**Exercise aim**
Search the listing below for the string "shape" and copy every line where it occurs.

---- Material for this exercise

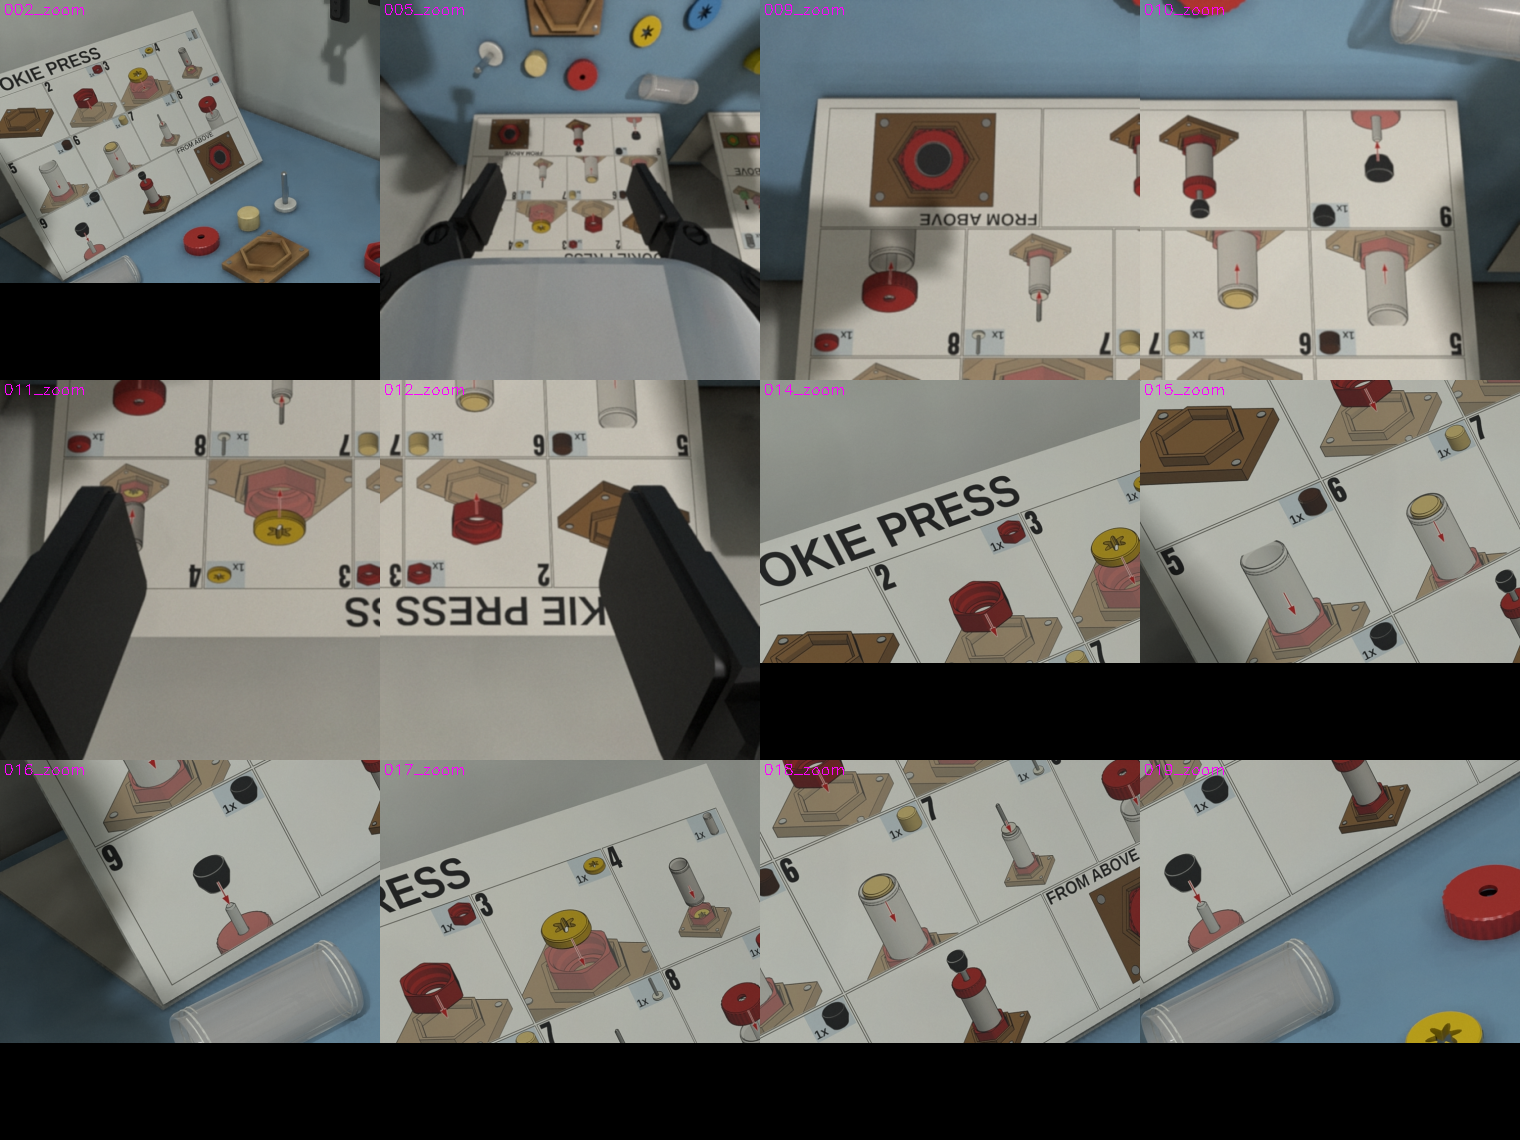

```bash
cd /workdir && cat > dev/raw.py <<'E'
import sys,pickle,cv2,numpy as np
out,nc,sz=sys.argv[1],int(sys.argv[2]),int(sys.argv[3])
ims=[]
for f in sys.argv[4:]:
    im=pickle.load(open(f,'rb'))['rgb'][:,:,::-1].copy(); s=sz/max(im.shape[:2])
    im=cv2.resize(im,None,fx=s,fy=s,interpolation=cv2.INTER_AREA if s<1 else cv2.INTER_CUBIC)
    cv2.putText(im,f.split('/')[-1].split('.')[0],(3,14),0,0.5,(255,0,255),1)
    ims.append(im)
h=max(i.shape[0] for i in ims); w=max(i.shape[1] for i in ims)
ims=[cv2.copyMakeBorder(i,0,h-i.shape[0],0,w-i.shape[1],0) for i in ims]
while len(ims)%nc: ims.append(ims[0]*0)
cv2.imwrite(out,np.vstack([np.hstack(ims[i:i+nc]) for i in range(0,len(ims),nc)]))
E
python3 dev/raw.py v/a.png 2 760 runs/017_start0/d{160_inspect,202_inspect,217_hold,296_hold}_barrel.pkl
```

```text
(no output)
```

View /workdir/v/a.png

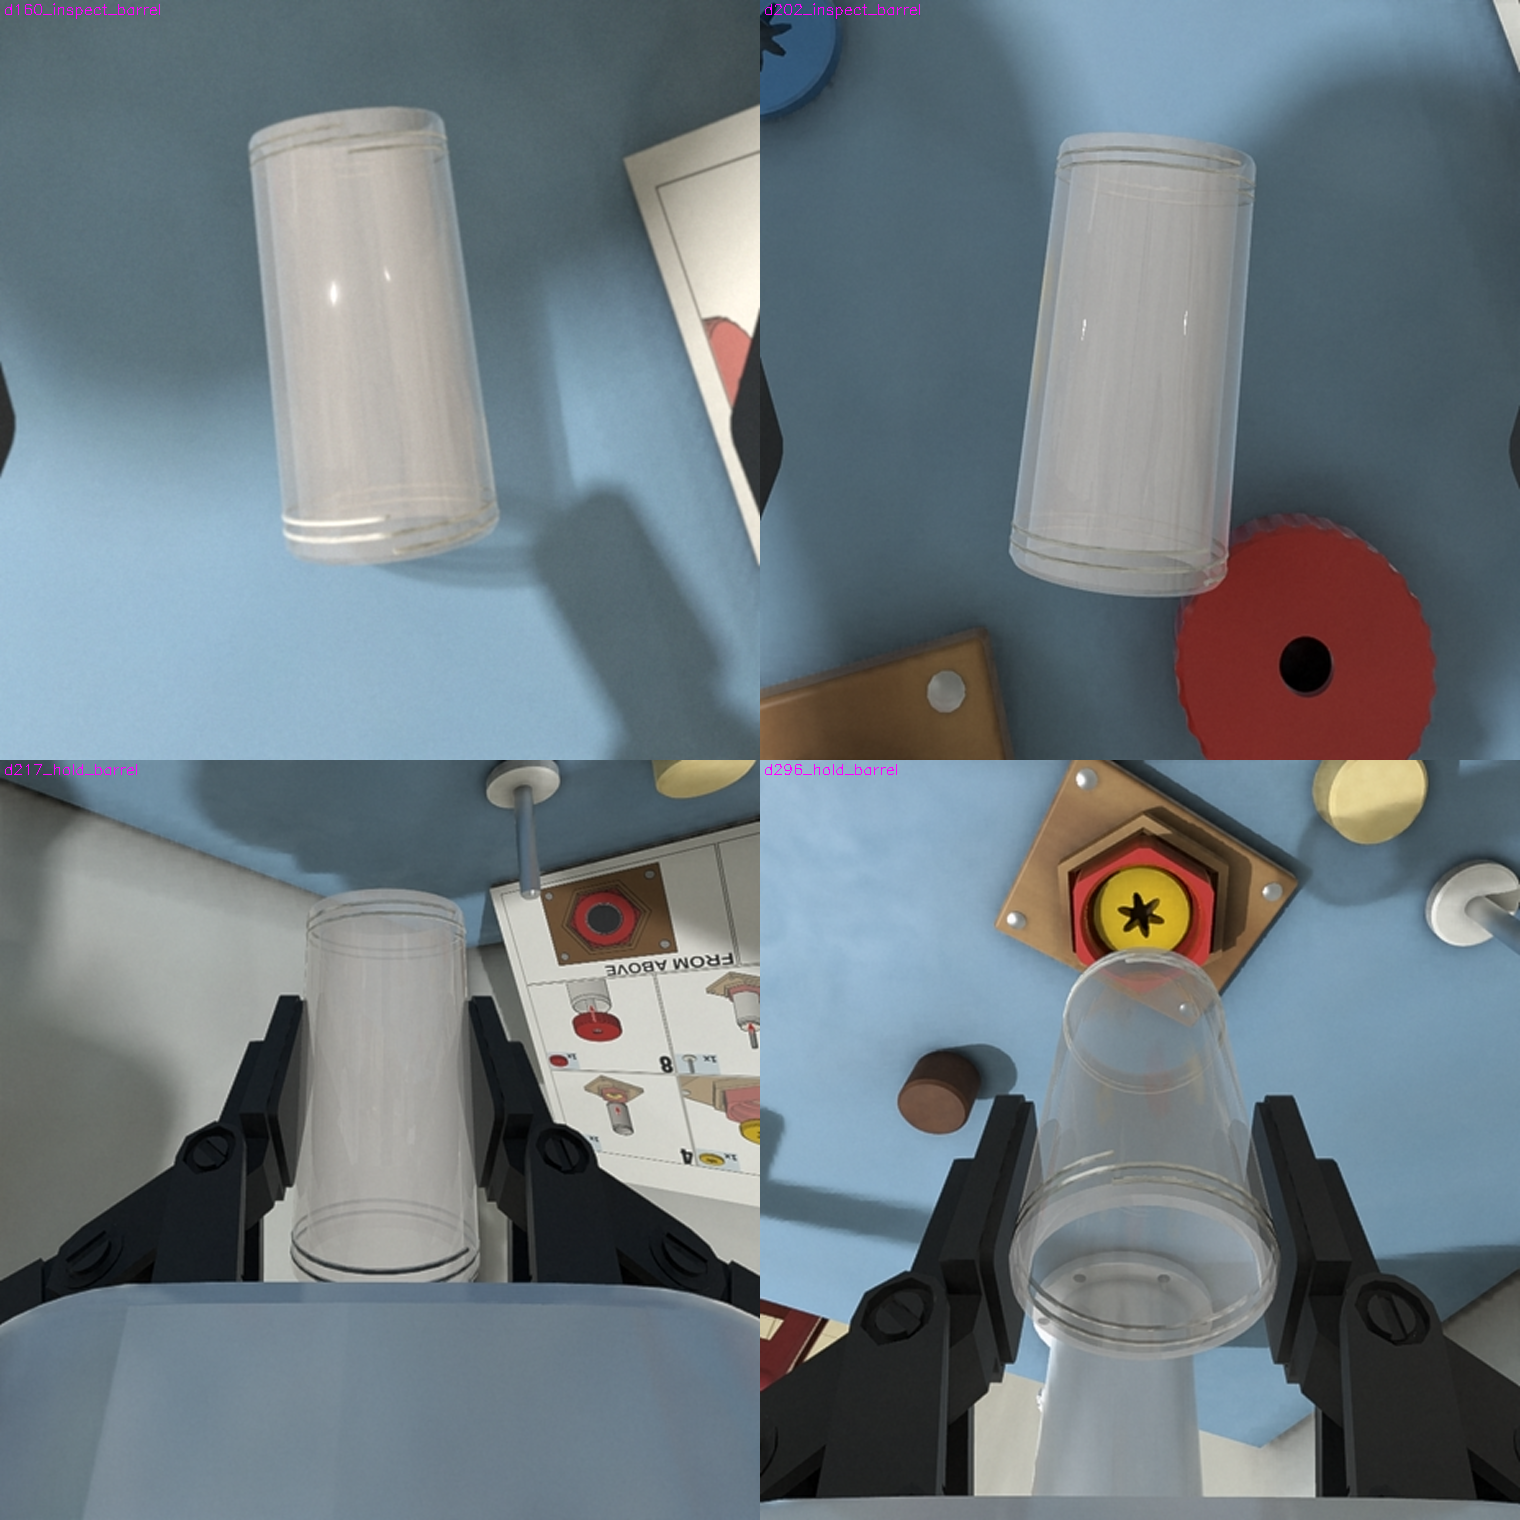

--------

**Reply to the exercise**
    im=pickle.load(open(f,'rb'))['rgb'][:,:,::-1].copy(); s=sz/max(im.shape[:2])
h=max(i.shape[0] for i in ims); w=max(i.shape[1] for i in ims)
ims=[cv2.copyMakeBorder(i,0,h-i.shape[0],0,w-i.shape[1],0) for i in ims]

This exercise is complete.